No filme, que pretende ser de intervenção, apesar de o considerar "parvo e tosco", Leonor parte sapos de loiça – colocados à porta de muitos estabelecimentos comerciais para afastar os ciganos – numa abordagem artística à xenofobia que existe em Portugal contra a etnia. Leonor diz que apesar de ser a mais jovem realizadora de sempre a ganhar tal galardão (e logo num dos festivais de cinema mais conceituados do Mundo) será a mesma de sempre. A mesma jovem de 23 anos, nada e criada em Vila Franca de Xira, que sonhou – "o único sonho que tive realmente até agora" – ser piloto da força aérea mas que se interessou pela fotografia em movimento antes de sequer começar a cruzar os céus vestida com a farda militar. Antes da curta-metragem premiada em Berlim, Leonor só tinha feito um filme, no âmbito da sua licenciatura em Cinema (tem também um mestrado em Audiovisual e Multimédia), também ele premiado (no festival de cinema de Vila do Conde e no IndieLisboa) e também ele sobre a temática cigana, um tema que lhe corre no sangue por parte do pai.
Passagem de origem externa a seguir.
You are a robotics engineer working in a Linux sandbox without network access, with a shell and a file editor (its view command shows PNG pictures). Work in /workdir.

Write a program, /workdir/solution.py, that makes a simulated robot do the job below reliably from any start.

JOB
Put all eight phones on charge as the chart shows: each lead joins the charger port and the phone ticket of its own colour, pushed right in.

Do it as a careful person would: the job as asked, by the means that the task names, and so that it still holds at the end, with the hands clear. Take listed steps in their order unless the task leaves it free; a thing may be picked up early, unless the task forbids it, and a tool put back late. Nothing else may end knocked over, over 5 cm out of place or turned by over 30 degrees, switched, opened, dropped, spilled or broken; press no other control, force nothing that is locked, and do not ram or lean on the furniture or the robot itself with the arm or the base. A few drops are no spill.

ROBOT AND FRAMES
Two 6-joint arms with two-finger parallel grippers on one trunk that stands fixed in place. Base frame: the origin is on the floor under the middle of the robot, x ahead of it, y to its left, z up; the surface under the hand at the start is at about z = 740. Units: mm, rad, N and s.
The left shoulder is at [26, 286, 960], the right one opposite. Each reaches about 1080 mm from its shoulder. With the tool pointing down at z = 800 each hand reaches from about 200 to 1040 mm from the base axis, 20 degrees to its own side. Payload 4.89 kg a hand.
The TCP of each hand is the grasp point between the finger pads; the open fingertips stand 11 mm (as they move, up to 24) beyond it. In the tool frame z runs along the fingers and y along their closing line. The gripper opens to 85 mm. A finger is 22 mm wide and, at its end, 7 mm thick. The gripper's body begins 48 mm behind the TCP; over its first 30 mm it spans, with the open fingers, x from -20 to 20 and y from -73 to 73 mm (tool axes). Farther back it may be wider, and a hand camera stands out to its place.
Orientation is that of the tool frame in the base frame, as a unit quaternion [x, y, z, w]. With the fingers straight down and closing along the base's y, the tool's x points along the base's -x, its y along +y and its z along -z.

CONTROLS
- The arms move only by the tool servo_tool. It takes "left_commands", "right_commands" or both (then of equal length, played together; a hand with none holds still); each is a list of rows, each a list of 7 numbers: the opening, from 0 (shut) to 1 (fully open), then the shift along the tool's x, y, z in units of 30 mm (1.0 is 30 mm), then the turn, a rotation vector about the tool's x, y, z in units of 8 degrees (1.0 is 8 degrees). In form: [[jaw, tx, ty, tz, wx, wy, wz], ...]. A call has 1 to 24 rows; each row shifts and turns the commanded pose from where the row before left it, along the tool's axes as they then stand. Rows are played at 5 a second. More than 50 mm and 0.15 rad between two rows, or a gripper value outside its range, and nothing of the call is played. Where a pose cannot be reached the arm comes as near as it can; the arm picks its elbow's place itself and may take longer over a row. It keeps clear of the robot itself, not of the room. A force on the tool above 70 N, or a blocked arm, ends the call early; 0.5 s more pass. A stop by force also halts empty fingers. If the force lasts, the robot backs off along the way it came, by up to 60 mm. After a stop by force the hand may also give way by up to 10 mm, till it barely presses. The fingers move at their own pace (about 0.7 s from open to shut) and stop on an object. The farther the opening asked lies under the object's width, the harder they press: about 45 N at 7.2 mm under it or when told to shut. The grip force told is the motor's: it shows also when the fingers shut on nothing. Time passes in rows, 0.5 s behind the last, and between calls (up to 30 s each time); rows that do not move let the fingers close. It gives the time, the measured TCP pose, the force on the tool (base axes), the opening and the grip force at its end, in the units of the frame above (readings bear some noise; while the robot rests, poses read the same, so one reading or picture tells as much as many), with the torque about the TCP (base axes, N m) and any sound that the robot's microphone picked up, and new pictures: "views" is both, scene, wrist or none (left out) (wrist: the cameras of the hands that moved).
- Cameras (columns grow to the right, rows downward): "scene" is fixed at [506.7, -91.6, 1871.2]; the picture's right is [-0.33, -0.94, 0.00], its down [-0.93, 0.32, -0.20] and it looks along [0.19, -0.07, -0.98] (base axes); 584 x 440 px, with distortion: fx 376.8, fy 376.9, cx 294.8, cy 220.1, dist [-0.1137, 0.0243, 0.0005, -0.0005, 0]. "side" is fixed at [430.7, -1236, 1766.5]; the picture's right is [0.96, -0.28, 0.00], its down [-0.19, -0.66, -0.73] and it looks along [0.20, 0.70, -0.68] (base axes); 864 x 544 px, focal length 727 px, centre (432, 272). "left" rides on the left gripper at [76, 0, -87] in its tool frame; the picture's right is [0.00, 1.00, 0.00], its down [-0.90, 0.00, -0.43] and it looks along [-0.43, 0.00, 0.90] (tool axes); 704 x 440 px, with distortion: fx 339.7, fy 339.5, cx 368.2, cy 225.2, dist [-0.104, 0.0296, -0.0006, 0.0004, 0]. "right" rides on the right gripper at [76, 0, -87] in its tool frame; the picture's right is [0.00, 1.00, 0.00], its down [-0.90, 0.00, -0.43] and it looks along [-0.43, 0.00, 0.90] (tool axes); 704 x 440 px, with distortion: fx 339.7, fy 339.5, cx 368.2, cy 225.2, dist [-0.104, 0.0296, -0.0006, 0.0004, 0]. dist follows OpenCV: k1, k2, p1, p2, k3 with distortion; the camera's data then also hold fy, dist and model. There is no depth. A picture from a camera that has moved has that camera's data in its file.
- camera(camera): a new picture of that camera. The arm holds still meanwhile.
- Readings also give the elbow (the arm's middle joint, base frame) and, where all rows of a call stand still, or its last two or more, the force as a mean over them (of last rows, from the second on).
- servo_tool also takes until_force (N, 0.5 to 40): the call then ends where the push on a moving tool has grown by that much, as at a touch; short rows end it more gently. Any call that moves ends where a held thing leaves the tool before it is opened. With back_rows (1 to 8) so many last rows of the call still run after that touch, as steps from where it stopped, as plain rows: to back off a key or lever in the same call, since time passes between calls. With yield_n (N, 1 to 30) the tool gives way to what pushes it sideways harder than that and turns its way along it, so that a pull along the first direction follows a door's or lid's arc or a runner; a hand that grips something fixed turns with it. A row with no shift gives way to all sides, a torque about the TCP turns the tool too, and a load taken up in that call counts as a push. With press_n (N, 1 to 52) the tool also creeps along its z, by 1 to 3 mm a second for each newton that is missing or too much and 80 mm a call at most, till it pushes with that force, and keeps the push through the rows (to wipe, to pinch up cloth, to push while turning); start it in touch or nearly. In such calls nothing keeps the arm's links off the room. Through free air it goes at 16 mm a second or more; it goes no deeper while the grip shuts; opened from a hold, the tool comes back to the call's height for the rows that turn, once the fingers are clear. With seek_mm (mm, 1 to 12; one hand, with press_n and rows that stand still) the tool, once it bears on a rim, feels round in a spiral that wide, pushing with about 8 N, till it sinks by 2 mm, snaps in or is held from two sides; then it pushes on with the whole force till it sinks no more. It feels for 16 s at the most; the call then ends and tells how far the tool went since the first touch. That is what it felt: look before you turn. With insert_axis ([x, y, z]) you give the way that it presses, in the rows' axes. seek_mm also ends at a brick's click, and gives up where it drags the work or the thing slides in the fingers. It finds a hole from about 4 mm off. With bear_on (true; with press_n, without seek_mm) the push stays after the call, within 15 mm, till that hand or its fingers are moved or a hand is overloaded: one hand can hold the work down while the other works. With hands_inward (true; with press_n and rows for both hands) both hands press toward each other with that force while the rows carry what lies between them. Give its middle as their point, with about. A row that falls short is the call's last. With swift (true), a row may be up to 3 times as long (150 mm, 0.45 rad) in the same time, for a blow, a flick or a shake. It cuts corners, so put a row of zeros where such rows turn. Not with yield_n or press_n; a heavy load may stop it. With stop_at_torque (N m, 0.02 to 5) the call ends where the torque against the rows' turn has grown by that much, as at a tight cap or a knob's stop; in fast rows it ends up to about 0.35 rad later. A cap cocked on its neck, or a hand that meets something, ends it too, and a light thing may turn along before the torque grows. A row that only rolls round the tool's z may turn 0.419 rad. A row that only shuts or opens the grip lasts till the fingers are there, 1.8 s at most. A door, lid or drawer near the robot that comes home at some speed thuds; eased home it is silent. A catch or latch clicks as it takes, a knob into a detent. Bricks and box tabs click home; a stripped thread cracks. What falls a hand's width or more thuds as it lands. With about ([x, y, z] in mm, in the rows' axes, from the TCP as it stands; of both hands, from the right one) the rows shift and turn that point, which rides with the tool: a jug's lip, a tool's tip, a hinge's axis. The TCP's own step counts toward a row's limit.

"O primeiro filme que fiz, o ‘Rhoma Acans’ – rodado no Casal dos Estanques em Vialonga – fazia um paralelo entre a minha vida e a vida das raparigas ciganas. No fundo confirmou aquilo que eu já sabia: elas casam muito cedo, têm de ter filhos, cuidar da casa, nem sequer têm direito à adolescência. Senti que a minha vida – se o meu pai não tivesse casado com a minha mãe (uma não-cigana) e nunca tenha tido nada a ver com as tradições da etnia porque não concordava com essas práticas conservadoras que excluíam a mulher – podia ter sido assim. Eu podia ser uma daquelas raparigas e essa foi uma das razões que me levou a fazer este filme". Percebe-se nas suas palavras – que são poucas e ainda um pouco contaminadas pela montanha-russa que Berlim pôs em andamento – que há uma certa necessidade (ainda que mais pessoal do que profissional, por muito que uma coisa leve à outra) de perceber um ADN que lhe pertence mas que por circunstâncias da vida não vivenciou.

"No primeiro filme foi mais perceber as minhas origens, na ‘Balada de um Batráquio’ quis arranjar um meio de me expressar sobre a relação entre a comunidade cigana e a sociedade em geral. Mas as pessoas são livres de acharem o que quiserem, não me cabe a mim ditar essa mensagem".

Pai orgulhoso

Uma coisa é certa: o que se segue não vai incidir no mesmo tema. "A nível profissional para já encerrei este capítulo, não é o meu papel ser embaixadora dos assuntos sociais". Mas e a família o que achou da ‘Balada’ que a Portugal Film (que representa a curta) levou a Berlim? "Agora já não tenho contacto com a minha família de etnia cigana porque o meu pai e a minha avó já morreram e já não falo com os meus primos, por isso não faço ideia do que vão pensar quando o filme chegar a Portugal (ainda não há data)". E o pai, com que olhos teria encarado tanto sapo de louça partido? "Acho que teria achado uma macacada completa mas tenho a certeza que teria gostado de saber que foi premiado em Berlim. Além de que como ele gostava de desconstruir a tradição teria ficado orgulhoso por eu ter feito o mesmo".